Nobel Prizes 2022: The most important information

From October 3rd to 10th the winners of the Nobel Prizes will be chosen in Stockholm and Oslo. The most important information about this year’s award ceremony.

At the beginning of October, the most important achievements in a total of six areas are awarded the Nobel Prize.

Mike Blake/Reuters

That’s what we expect today

no. This year’s award ceremony will open on Monday at 11:30 am in Stockholm with the presentation of the Nobel Prize in Physiology or Medicine. Last year, the award went equally to New Yorker David Julius and Lebanese-born, US-based Ardem Patapoutian. The two were honored for their discoveries on temperature and touch receptors.

The award for the two basic researchers came as a surprise to many. This shows that you shouldn’t put too much stock in the forecasts made in advance. Nevertheless, this year there will again be hearty speculation as to who has the best chance of winning the prize. In view of the wide range of topics in medicine and the many brilliant minds in research, this is an almost impossible undertaking.

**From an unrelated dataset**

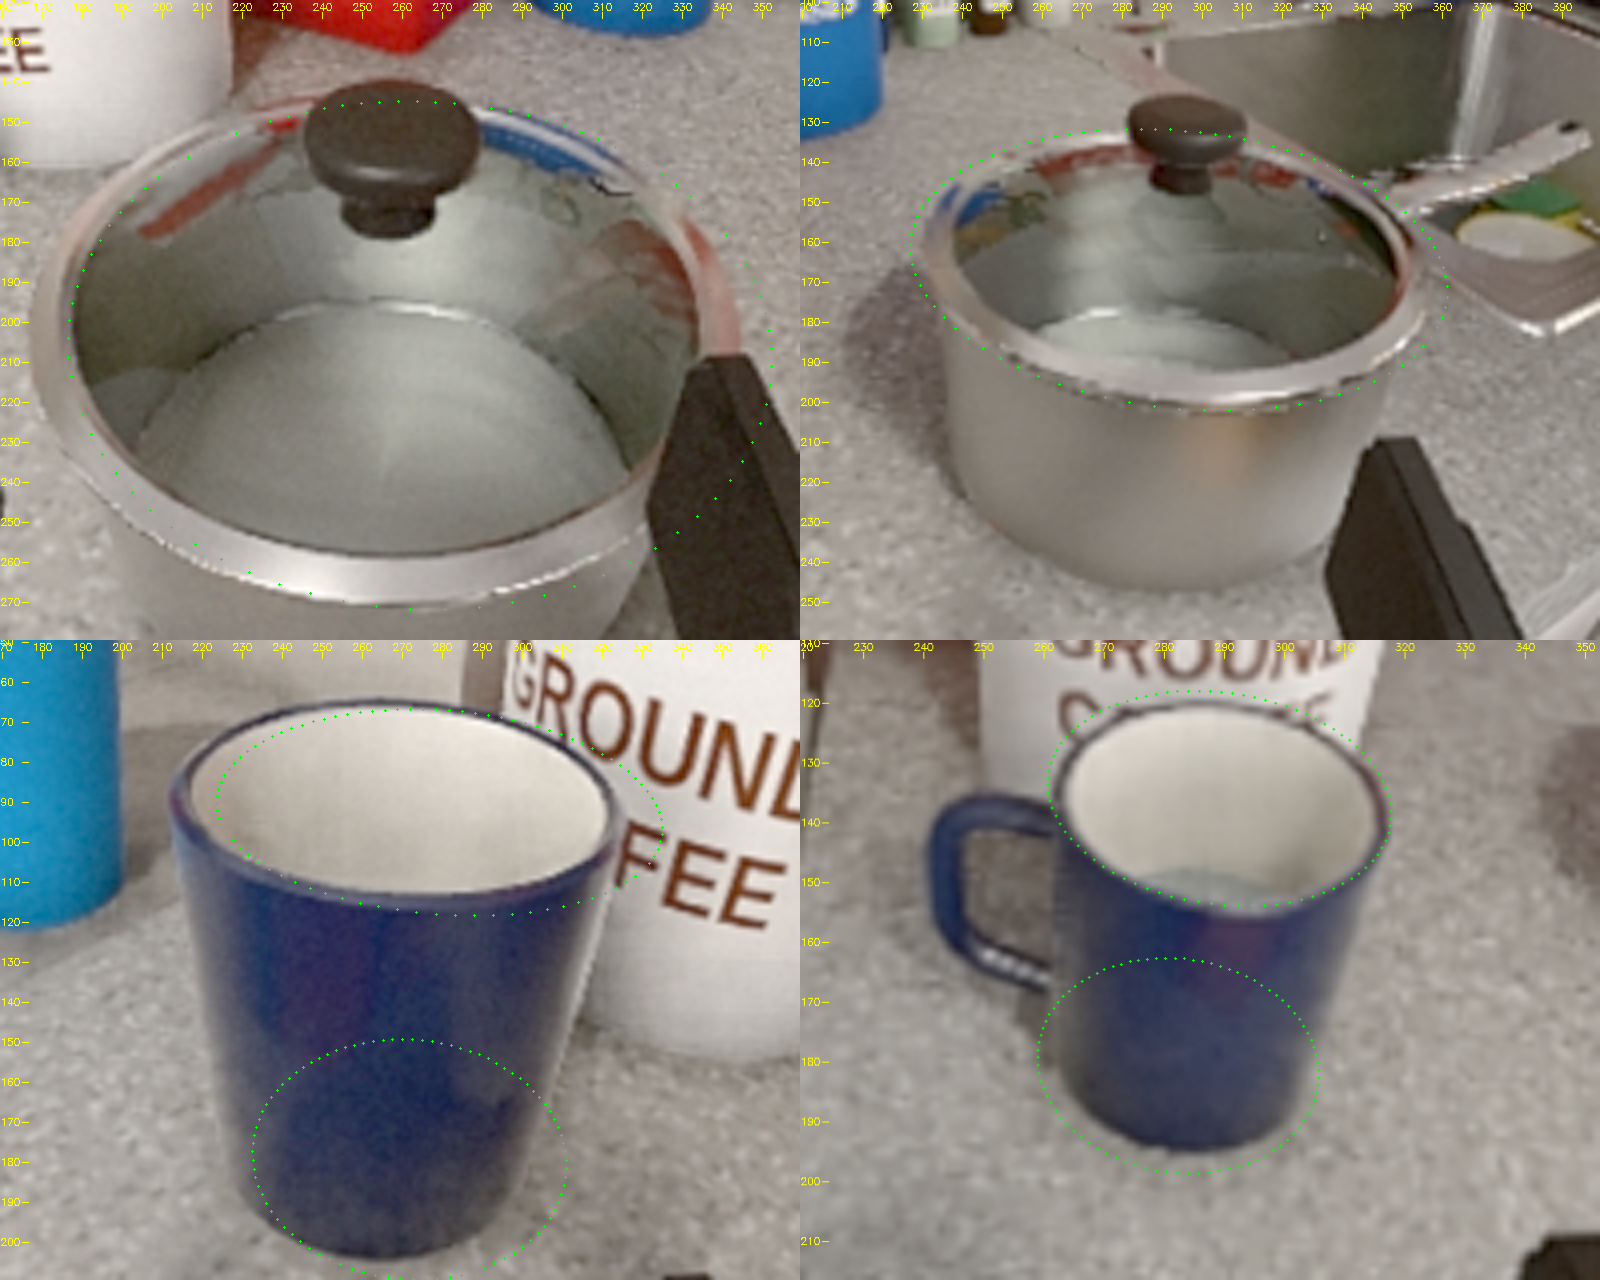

The media company Clarivate, which has been evaluating citation databases since 2002 and using them to determine the top candidates, nominated the Japanese Masato Hasegawa and the Chinese-American dual citizen Virginia Man-Yee Lee for this year’s medicine prize. Both are neuroscientists who deal with the molecular causes of diseases such as dementia or Parkinson’s. According to Clarivate, other possible laureates are the American geneticist Mary-Claire King and the American Stuart Holland Orkin. King has discovered the most important breast cancer genes to date, Orkin hereditary factors, which play a role in the development of blood cells.

What is striking about the Clarivate list is that the augurs have no European, let alone Swiss, research personalities on their radar this year. But that doesn’t have to mean anything. There are also researchers in this country who have what it takes to win a Nobel Prize. The biochemist Michael N. Hall from the Biozentrum of the University of Basel, to name just one, has long been considered a candidate for the Nobel Prize in Medicine. Hall discovered a protein called TOR, which controls natural cell growth and is also involved in the development of diseases such as cancer and diabetes.

A list of possible topics for this year’s Nobel Prize in Medicine would be incomplete if it didn’t also include the highly effective mRNA vaccines that were used for the first time in the fight against the corona pandemic. The renowned Breakthrough Prize was awarded a year ago for the scientific basis for this. The biochemist Katalin Karikó and the immunologist Drew Weissman received the award, which is worth three million dollars.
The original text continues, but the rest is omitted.